Долго шумел оживленный, содержательный и очень интересный для Вукола общий разговор: все высказывались откровенно и безбоязненно: в деревне не было ни урядника, ни помещика, ни какого-либо другого «доносчика». Все были свои, и чтец тоже свой — внучонок деда Матвея, сын уважаемого всей округой Елизара, половина деревни приходилась родней чтецу, а все остальные знали его с пеленок.
Только когда уже расходились по домам, в сумерках, Иван Листратов, все время молча слушавший, облокотись на бочку, иронически усмехнулся в свою черную курчавую бороду и пробормотал как бы про себя, ни к кому не обращаясь и тоже уходя от избы Лаврентия:
— Тоже! На базаре, слышь, купил? Гм! Нет, это не то… это — оттуда! — И он кивнул куда-то вбок своей большой головой, выразительно подмигнув лукавым цыганским глазом. — Это от тех! В случае чего — за такое чтение не похвалют!
Через две недели, — Вукол читал за это время еще раза два, — приехал Кирилл и в тот же день пришел к нему «познакомиться поближе и позвать к себе».
— Слышал я о ваших литературных чтениях! — улыбаясь, сказал он, крепко сжимая руку Вукола. — Давно вас знаю и вашего отца знал: думаю, что нам с вами есть о чем поговорить, — я ведь тоже пробовал устраивать чтения, подобные вашим, давайте вместе будем продолжать… Не нужны вам книги? я кое-что привез с собой, кроме того, у моего брата имеется небольшая библиотечка, получаем газеты, журналы — могу поделиться!

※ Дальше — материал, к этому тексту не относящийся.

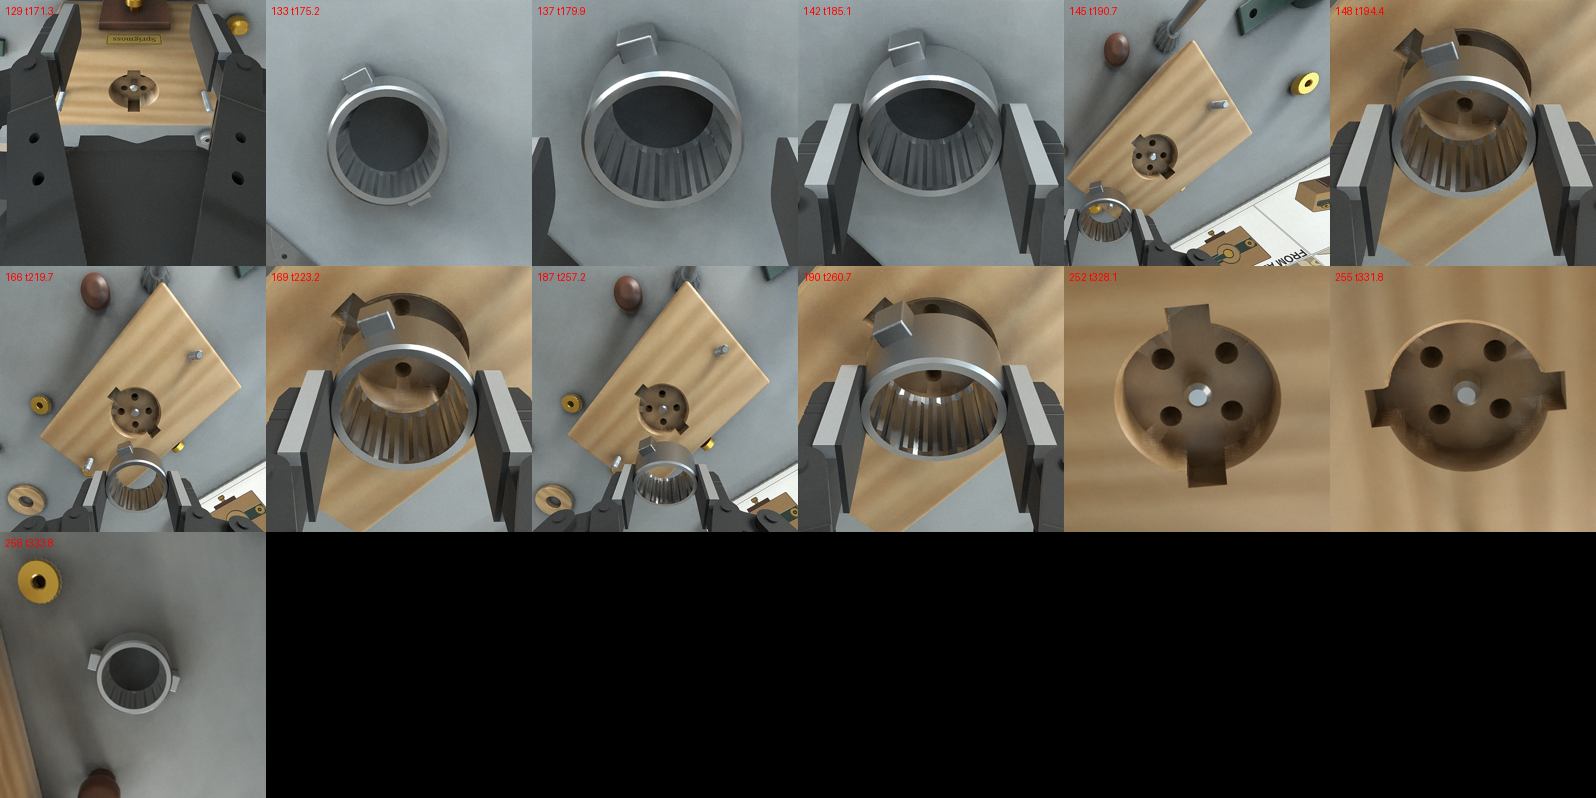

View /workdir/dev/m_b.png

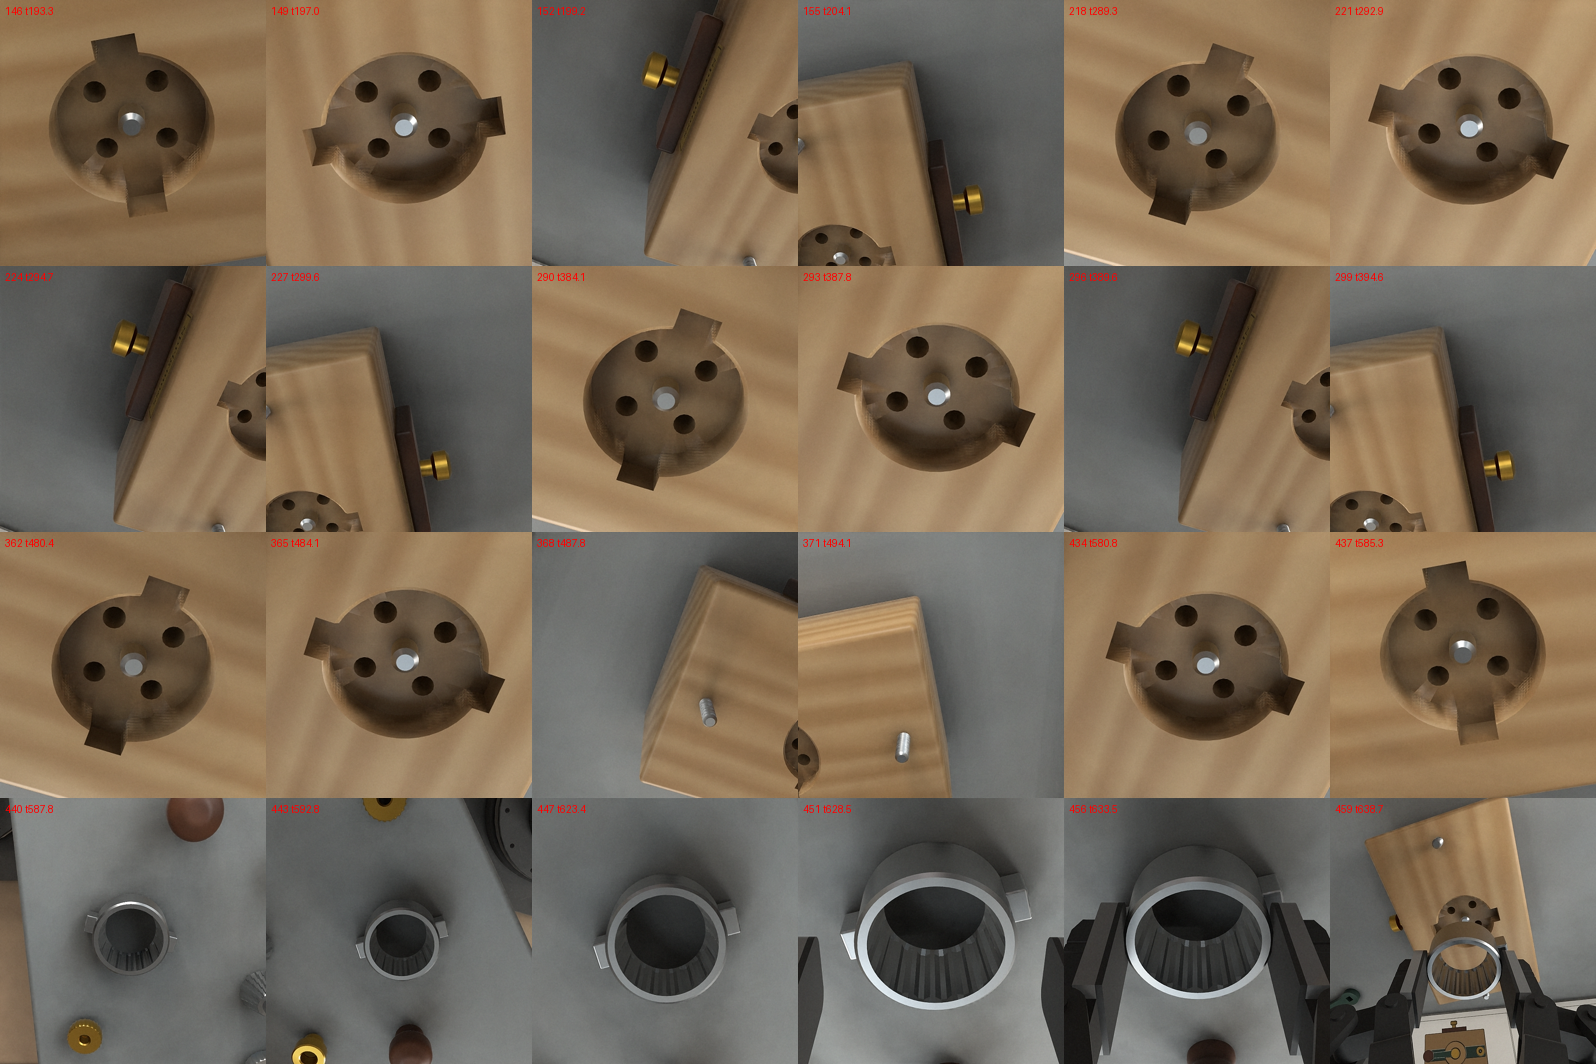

С этого времени перед вечером каждого предпраздничного дня в течение лета к высокому крыльцу зажиточного дома Павла Листратова собиралось почти все население маленькой деревушки. Читали Вукол и Кирилл, сменяя друг друга. Вукол был хорошим чтецом, а Кирилл старался его перешибить: голос у него зычный обнаружился. Павел попрежнему «сочувствовал», но на собраниях не показывался.
Чтения и разговоры молодых своих просветителей, понюхавших высшего образования, деревня слушала охотно и внимательно, но оба они чувствовали, что все, о чем они читали и говорили, казалось ей чем-то отвлеченным, посторонним, несерьезным и как бы не обязательным для нее. Народ как будто с легким удивлением созерцал эту новую молодежь, из которой уже никто не будет землю пахать, молодежь, уходящую от деревенской земли к каменной жизни города.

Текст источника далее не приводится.